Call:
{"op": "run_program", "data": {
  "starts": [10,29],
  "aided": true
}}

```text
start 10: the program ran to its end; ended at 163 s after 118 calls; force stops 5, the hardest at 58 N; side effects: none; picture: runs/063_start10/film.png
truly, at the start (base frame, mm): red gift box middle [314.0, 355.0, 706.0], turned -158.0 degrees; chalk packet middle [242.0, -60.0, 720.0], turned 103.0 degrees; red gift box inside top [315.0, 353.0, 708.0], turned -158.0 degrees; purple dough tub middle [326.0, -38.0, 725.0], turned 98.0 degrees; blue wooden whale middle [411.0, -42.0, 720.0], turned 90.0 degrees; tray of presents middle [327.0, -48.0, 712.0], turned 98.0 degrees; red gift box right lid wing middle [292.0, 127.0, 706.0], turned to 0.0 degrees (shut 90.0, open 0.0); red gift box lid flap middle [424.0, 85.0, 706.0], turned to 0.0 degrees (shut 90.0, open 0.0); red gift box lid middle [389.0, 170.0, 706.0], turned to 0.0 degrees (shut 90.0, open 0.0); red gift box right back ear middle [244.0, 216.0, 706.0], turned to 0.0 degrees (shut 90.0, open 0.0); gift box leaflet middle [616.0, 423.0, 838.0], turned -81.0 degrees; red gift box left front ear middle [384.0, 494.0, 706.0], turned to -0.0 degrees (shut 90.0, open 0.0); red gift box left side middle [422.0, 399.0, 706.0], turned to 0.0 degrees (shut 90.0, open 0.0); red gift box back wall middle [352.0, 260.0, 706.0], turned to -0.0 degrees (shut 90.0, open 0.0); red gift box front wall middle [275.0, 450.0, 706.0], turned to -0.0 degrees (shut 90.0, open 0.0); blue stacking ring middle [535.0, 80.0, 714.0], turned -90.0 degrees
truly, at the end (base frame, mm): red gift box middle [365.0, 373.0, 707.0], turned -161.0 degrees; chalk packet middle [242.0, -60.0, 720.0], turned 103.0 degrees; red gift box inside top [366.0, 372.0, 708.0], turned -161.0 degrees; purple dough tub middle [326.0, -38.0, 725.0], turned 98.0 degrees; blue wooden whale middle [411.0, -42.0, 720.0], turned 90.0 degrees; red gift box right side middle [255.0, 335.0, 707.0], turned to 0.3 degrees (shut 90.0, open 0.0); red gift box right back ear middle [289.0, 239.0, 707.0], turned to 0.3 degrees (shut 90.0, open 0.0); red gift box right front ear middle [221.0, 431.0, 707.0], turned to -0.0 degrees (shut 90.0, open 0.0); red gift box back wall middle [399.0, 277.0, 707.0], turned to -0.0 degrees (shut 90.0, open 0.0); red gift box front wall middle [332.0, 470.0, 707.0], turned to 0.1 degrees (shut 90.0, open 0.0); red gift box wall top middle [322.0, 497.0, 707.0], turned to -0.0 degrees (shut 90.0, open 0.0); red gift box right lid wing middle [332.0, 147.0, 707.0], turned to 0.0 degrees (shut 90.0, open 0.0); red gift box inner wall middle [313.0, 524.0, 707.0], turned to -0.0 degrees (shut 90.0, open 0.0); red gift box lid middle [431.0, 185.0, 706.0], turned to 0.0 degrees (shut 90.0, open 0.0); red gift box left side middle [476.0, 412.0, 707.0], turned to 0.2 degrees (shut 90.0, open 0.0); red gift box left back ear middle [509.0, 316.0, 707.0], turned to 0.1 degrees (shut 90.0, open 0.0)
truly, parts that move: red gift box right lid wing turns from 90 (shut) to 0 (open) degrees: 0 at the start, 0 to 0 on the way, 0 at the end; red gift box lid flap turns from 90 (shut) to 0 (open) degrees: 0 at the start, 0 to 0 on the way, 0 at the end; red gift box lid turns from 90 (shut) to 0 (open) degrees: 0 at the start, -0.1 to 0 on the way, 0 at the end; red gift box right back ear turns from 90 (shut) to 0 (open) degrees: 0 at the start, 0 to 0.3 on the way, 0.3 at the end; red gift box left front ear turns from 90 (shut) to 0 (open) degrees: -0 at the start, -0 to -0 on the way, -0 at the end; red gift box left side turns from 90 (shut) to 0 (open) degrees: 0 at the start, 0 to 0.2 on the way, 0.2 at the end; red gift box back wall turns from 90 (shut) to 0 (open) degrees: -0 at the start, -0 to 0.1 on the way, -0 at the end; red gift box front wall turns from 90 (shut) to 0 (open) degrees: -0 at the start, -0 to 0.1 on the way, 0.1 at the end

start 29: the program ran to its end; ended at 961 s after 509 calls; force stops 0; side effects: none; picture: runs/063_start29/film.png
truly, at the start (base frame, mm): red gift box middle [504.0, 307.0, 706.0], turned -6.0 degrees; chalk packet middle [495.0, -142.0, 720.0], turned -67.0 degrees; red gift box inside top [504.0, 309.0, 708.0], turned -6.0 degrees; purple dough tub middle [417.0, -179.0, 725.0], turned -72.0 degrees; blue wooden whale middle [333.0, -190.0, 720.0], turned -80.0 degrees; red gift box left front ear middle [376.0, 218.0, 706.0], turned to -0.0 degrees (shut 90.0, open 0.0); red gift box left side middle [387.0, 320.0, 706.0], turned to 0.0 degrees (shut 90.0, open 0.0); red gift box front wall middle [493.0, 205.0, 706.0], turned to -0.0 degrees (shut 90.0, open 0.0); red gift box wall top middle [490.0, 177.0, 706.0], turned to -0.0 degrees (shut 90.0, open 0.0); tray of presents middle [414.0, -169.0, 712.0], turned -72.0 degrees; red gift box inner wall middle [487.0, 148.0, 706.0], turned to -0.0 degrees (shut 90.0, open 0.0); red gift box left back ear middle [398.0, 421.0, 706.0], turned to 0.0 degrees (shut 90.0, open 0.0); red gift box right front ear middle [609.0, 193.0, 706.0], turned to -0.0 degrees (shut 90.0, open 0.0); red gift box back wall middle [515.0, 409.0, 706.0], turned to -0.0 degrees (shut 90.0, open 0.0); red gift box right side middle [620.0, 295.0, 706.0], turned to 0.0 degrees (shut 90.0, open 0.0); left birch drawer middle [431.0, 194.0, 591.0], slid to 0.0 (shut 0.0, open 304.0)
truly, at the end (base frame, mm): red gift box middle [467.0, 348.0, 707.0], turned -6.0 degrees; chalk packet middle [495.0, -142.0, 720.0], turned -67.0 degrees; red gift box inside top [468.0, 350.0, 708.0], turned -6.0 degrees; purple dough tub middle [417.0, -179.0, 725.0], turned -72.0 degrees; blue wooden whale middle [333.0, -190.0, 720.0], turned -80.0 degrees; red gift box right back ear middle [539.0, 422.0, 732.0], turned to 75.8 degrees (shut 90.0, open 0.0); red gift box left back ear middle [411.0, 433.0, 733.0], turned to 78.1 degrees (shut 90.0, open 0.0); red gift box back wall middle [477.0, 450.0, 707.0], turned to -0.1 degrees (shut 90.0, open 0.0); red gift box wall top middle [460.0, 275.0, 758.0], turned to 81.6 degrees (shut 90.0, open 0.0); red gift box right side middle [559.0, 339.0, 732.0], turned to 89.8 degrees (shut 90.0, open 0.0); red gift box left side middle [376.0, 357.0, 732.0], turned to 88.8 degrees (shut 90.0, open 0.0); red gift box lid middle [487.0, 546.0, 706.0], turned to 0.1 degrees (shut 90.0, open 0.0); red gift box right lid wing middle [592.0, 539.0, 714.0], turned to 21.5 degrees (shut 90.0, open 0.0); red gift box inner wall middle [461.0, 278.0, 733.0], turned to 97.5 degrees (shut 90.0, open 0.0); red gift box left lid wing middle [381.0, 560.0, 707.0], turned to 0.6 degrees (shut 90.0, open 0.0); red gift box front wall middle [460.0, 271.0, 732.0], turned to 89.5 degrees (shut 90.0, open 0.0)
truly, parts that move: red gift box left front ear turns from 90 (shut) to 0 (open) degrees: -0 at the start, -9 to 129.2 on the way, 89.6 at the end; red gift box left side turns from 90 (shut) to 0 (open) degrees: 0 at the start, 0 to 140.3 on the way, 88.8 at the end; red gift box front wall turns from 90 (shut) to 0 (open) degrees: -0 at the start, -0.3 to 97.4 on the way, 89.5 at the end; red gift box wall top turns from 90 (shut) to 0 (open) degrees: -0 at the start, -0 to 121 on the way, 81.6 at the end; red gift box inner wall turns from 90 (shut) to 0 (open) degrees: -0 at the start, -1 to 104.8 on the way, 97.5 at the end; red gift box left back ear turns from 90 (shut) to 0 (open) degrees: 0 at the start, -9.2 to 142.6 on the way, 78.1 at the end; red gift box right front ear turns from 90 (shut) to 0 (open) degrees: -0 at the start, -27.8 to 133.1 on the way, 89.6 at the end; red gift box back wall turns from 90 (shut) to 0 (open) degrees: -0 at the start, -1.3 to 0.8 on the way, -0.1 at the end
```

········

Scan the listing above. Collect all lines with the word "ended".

start 10: the program ran to its end; ended at 163 s after 118 calls; force stops 5, the hardest at 58 N; side effects: none; picture: runs/063_start10/film.png
start 29: the program ran to its end; ended at 961 s after 509 calls; force stops 0; side effects: none; picture: runs/063_start29/film.png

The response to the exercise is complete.